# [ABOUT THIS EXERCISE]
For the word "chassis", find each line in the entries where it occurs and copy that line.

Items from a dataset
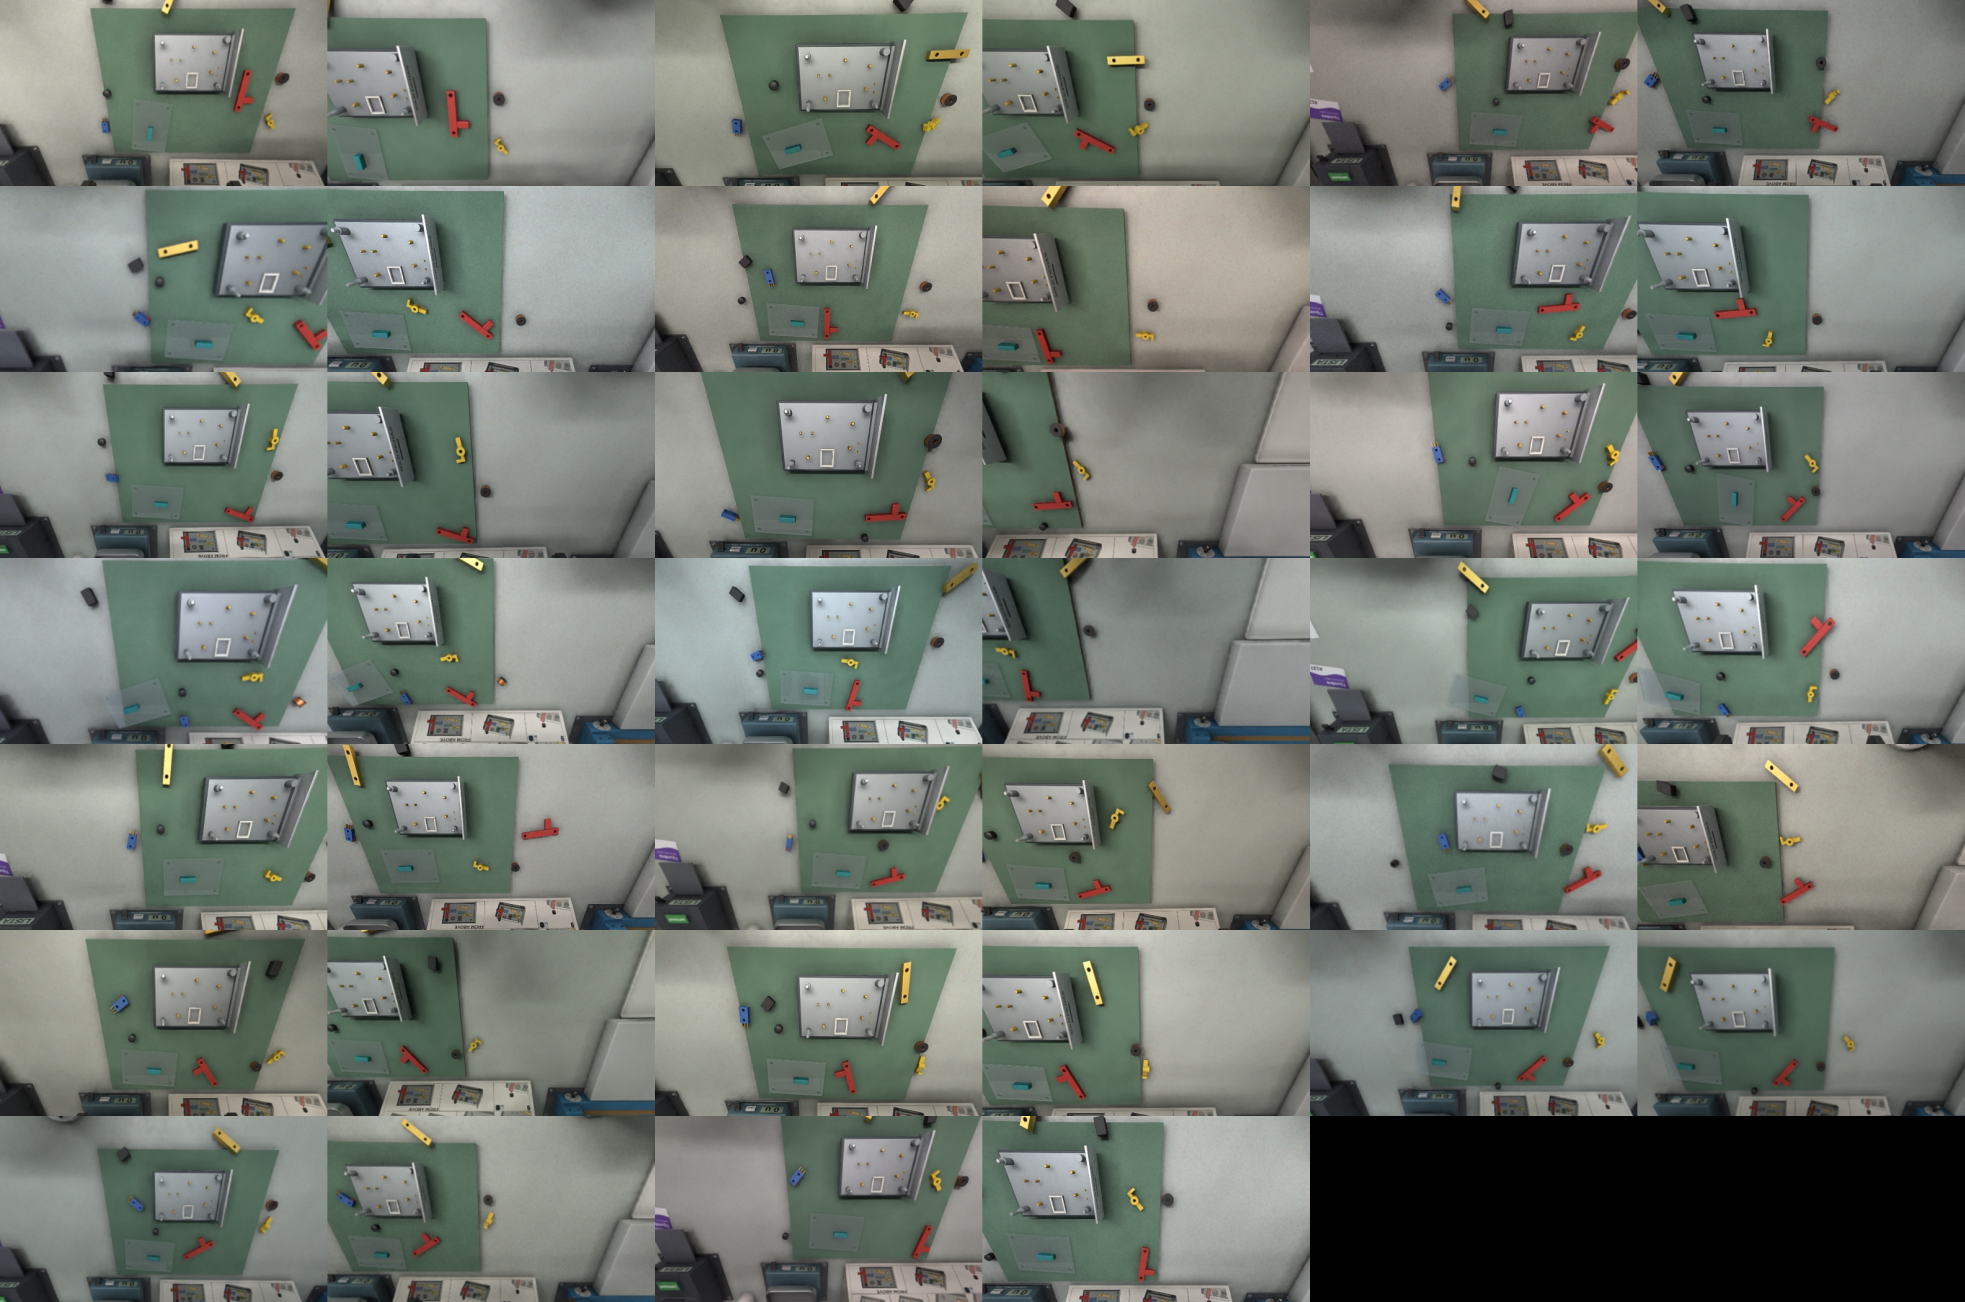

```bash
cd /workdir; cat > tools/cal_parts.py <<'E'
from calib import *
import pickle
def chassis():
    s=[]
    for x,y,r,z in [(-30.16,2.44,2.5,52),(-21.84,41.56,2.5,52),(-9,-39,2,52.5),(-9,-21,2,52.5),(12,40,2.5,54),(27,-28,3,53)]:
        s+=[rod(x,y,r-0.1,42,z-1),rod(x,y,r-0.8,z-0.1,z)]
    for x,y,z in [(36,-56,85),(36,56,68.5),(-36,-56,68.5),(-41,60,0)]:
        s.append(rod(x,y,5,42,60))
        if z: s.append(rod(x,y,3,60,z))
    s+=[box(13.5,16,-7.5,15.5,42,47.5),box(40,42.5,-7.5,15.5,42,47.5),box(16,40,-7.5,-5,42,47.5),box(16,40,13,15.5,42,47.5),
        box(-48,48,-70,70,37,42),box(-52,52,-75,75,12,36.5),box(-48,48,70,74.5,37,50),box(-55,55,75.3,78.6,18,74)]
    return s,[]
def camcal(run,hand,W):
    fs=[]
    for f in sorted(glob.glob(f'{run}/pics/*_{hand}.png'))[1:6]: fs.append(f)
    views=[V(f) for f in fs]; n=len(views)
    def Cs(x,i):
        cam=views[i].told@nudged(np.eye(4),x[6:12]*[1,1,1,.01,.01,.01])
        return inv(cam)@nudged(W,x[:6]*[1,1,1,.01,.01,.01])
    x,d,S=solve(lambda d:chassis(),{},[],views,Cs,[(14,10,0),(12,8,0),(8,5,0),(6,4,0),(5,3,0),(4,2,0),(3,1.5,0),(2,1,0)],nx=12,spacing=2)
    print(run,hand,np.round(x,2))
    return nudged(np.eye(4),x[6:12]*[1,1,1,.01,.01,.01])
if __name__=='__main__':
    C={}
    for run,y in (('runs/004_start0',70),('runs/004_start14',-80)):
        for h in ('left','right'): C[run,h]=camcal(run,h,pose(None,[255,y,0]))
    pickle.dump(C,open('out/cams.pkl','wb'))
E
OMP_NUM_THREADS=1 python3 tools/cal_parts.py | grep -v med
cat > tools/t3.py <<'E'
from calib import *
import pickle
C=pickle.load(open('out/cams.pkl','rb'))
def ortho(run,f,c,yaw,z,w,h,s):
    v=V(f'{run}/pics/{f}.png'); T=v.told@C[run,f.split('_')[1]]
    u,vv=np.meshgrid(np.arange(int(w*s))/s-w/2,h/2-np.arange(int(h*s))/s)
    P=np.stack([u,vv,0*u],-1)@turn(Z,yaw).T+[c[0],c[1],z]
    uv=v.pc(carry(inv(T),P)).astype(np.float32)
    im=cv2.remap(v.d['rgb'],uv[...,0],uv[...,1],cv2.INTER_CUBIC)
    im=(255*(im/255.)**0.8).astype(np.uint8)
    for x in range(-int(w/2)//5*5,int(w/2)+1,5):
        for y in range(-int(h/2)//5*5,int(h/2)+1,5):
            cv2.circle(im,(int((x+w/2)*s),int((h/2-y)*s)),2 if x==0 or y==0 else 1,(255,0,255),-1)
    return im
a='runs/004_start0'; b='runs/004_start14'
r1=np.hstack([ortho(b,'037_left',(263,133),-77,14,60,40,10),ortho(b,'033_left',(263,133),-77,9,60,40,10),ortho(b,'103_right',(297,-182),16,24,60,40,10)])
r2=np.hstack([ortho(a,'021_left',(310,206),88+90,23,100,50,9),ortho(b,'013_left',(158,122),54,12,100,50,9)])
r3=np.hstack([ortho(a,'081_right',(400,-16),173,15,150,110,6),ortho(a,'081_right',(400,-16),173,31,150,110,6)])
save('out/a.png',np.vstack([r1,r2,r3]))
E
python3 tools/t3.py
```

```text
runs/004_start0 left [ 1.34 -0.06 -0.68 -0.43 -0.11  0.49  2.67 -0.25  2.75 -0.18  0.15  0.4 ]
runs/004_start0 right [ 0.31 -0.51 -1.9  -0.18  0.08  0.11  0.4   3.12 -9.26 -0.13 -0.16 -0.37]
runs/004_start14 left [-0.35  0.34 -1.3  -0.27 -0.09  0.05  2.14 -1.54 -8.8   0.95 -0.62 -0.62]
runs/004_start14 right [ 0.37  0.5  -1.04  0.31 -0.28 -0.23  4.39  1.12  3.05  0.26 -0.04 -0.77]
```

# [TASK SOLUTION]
def chassis():
    x,d,S=solve(lambda d:chassis(),{},[],views,Cs,[(14,10,0),(12,8,0),(8,5,0),(6,4,0),(5,3,0),(4,2,0),(3,1.5,0),(2,1,0)],nx=12,spacing=2)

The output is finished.